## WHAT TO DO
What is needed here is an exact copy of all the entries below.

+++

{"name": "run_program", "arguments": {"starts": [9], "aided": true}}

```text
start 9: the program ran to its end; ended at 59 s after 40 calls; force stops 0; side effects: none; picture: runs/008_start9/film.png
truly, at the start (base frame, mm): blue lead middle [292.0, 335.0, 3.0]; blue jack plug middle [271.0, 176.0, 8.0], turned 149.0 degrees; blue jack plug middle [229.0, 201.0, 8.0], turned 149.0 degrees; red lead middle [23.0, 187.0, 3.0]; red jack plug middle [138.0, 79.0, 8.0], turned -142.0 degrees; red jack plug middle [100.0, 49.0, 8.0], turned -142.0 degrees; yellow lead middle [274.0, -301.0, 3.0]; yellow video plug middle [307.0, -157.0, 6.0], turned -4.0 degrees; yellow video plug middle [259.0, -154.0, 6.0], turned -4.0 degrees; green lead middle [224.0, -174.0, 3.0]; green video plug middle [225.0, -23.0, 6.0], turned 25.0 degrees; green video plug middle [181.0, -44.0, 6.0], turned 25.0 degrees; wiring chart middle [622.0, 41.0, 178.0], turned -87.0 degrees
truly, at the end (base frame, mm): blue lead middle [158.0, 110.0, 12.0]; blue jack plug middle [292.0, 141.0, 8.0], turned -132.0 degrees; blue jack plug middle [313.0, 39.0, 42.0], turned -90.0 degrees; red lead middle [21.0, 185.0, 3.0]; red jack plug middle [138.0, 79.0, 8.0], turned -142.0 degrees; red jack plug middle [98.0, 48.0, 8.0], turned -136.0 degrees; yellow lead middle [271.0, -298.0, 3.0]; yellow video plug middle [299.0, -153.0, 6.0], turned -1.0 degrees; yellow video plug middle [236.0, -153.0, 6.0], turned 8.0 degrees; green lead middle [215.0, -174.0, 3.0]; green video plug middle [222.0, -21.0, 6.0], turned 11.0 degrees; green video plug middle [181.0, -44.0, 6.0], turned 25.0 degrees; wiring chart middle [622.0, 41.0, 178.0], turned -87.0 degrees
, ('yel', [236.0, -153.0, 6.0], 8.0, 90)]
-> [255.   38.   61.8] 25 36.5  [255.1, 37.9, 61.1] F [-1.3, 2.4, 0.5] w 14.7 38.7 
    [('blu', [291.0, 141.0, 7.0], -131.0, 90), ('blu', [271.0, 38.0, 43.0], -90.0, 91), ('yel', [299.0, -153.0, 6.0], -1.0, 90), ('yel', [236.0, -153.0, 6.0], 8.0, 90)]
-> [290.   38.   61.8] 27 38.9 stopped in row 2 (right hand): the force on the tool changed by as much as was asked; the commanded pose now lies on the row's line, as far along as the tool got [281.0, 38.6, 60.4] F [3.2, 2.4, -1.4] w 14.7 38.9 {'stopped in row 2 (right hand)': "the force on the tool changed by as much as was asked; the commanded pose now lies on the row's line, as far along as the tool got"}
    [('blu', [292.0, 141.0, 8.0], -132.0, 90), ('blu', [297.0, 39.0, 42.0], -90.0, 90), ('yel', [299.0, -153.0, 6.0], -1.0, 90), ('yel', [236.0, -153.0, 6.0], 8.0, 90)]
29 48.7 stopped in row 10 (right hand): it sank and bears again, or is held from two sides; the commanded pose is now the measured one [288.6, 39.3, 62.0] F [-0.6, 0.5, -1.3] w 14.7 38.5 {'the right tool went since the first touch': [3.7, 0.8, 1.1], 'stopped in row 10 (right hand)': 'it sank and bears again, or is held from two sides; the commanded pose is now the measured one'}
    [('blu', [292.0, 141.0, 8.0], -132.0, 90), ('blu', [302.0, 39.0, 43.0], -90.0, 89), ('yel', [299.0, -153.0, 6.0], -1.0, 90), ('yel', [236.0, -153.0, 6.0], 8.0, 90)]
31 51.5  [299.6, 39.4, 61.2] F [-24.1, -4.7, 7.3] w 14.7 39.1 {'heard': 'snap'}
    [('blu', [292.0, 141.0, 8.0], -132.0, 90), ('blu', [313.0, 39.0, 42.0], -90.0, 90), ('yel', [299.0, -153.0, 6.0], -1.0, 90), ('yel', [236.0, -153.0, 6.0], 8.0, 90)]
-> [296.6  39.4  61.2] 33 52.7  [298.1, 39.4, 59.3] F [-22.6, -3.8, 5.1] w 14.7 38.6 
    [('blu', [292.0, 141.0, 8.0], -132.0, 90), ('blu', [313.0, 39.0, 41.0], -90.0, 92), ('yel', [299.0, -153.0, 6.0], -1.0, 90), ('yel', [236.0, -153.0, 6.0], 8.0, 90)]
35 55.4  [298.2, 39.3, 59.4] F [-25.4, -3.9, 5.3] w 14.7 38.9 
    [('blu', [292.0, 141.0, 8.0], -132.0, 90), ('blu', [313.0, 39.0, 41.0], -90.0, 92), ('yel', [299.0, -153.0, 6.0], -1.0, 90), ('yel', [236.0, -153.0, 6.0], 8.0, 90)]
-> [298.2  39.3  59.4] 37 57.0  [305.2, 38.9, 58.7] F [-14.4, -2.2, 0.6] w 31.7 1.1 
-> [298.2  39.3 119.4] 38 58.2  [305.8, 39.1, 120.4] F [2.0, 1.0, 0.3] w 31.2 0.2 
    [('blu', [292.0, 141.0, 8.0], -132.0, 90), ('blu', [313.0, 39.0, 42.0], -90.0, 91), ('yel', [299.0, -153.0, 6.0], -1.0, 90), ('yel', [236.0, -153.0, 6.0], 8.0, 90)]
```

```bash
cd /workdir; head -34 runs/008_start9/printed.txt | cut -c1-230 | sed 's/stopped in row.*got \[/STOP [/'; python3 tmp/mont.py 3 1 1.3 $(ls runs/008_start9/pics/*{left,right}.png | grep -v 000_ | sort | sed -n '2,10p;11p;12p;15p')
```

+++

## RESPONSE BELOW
{"name": "run_program", "arguments": {"starts": [9], "aided": true}}

```text
start 9: the program ran to its end; ended at 59 s after 40 calls; force stops 0; side effects: none; picture: runs/008_start9/film.png
truly, at the start (base frame, mm): blue lead middle [292.0, 335.0, 3.0]; blue jack plug middle [271.0, 176.0, 8.0], turned 149.0 degrees; blue jack plug middle [229.0, 201.0, 8.0], turned 149.0 degrees; red lead middle [23.0, 187.0, 3.0]; red jack plug middle [138.0, 79.0, 8.0], turned -142.0 degrees; red jack plug middle [100.0, 49.0, 8.0], turned -142.0 degrees; yellow lead middle [274.0, -301.0, 3.0]; yellow video plug middle [307.0, -157.0, 6.0], turned -4.0 degrees; yellow video plug middle [259.0, -154.0, 6.0], turned -4.0 degrees; green lead middle [224.0, -174.0, 3.0]; green video plug middle [225.0, -23.0, 6.0], turned 25.0 degrees; green video plug middle [181.0, -44.0, 6.0], turned 25.0 degrees; wiring chart middle [622.0, 41.0, 178.0], turned -87.0 degrees
truly, at the end (base frame, mm): blue lead middle [158.0, 110.0, 12.0]; blue jack plug middle [292.0, 141.0, 8.0], turned -132.0 degrees; blue jack plug middle [313.0, 39.0, 42.0], turned -90.0 degrees; red lead middle [21.0, 185.0, 3.0]; red jack plug middle [138.0, 79.0, 8.0], turned -142.0 degrees; red jack plug middle [98.0, 48.0, 8.0], turned -136.0 degrees; yellow lead middle [271.0, -298.0, 3.0]; yellow video plug middle [299.0, -153.0, 6.0], turned -1.0 degrees; yellow video plug middle [236.0, -153.0, 6.0], turned 8.0 degrees; green lead middle [215.0, -174.0, 3.0]; green video plug middle [222.0, -21.0, 6.0], turned 11.0 degrees; green video plug middle [181.0, -44.0, 6.0], turned 25.0 degrees; wiring chart middle [622.0, 41.0, 178.0], turned -87.0 degrees
, ('yel', [236.0, -153.0, 6.0], 8.0, 90)]
-> [255.   38.   61.8] 25 36.5  [255.1, 37.9, 61.1] F [-1.3, 2.4, 0.5] w 14.7 38.7 
    [('blu', [291.0, 141.0, 7.0], -131.0, 90), ('blu', [271.0, 38.0, 43.0], -90.0, 91), ('yel', [299.0, -153.0, 6.0], -1.0, 90), ('yel', [236.0, -153.0, 6.0], 8.0, 90)]
-> [290.   38.   61.8] 27 38.9 stopped in row 2 (right hand): the force on the tool changed by as much as was asked; the commanded pose now lies on the row's line, as far along as the tool got [281.0, 38.6, 60.4] F [3.2, 2.4, -1.4] w 14.7 38.9 {'stopped in row 2 (right hand)': "the force on the tool changed by as much as was asked; the commanded pose now lies on the row's line, as far along as the tool got"}
    [('blu', [292.0, 141.0, 8.0], -132.0, 90), ('blu', [297.0, 39.0, 42.0], -90.0, 90), ('yel', [299.0, -153.0, 6.0], -1.0, 90), ('yel', [236.0, -153.0, 6.0], 8.0, 90)]
29 48.7 stopped in row 10 (right hand): it sank and bears again, or is held from two sides; the commanded pose is now the measured one [288.6, 39.3, 62.0] F [-0.6, 0.5, -1.3] w 14.7 38.5 {'the right tool went since the first touch': [3.7, 0.8, 1.1], 'stopped in row 10 (right hand)': 'it sank and bears again, or is held from two sides; the commanded pose is now the measured one'}
    [('blu', [292.0, 141.0, 8.0], -132.0, 90), ('blu', [302.0, 39.0, 43.0], -90.0, 89), ('yel', [299.0, -153.0, 6.0], -1.0, 90), ('yel', [236.0, -153.0, 6.0], 8.0, 90)]
31 51.5  [299.6, 39.4, 61.2] F [-24.1, -4.7, 7.3] w 14.7 39.1 {'heard': 'snap'}
    [('blu', [292.0, 141.0, 8.0], -132.0, 90), ('blu', [313.0, 39.0, 42.0], -90.0, 90), ('yel', [299.0, -153.0, 6.0], -1.0, 90), ('yel', [236.0, -153.0, 6.0], 8.0, 90)]
-> [296.6  39.4  61.2] 33 52.7  [298.1, 39.4, 59.3] F [-22.6, -3.8, 5.1] w 14.7 38.6 
    [('blu', [292.0, 141.0, 8.0], -132.0, 90), ('blu', [313.0, 39.0, 41.0], -90.0, 92), ('yel', [299.0, -153.0, 6.0], -1.0, 90), ('yel', [236.0, -153.0, 6.0], 8.0, 90)]
35 55.4  [298.2, 39.3, 59.4] F [-25.4, -3.9, 5.3] w 14.7 38.9 
    [('blu', [292.0, 141.0, 8.0], -132.0, 90), ('blu', [313.0, 39.0, 41.0], -90.0, 92), ('yel', [299.0, -153.0, 6.0], -1.0, 90), ('yel', [236.0, -153.0, 6.0], 8.0, 90)]
-> [298.2  39.3  59.4] 37 57.0  [305.2, 38.9, 58.7] F [-14.4, -2.2, 0.6] w 31.7 1.1 
-> [298.2  39.3 119.4] 38 58.2  [305.8, 39.1, 120.4] F [2.0, 1.0, 0.3] w 31.2 0.2 
    [('blu', [292.0, 141.0, 8.0], -132.0, 90), ('blu', [313.0, 39.0, 42.0], -90.0, 91), ('yel', [299.0, -153.0, 6.0], -1.0, 90), ('yel', [236.0, -153.0, 6.0], 8.0, 90)]
```

```bash
cd /workdir; head -34 runs/008_start9/printed.txt | cut -c1-230 | sed 's/stopped in row.*got \[/STOP [/'; python3 tmp/mont.py 3 1 1.3 $(ls runs/008_start9/pics/*{left,right}.png | grep -v 000_ | sort | sed -n '2,10p;11p;12p;15p')
```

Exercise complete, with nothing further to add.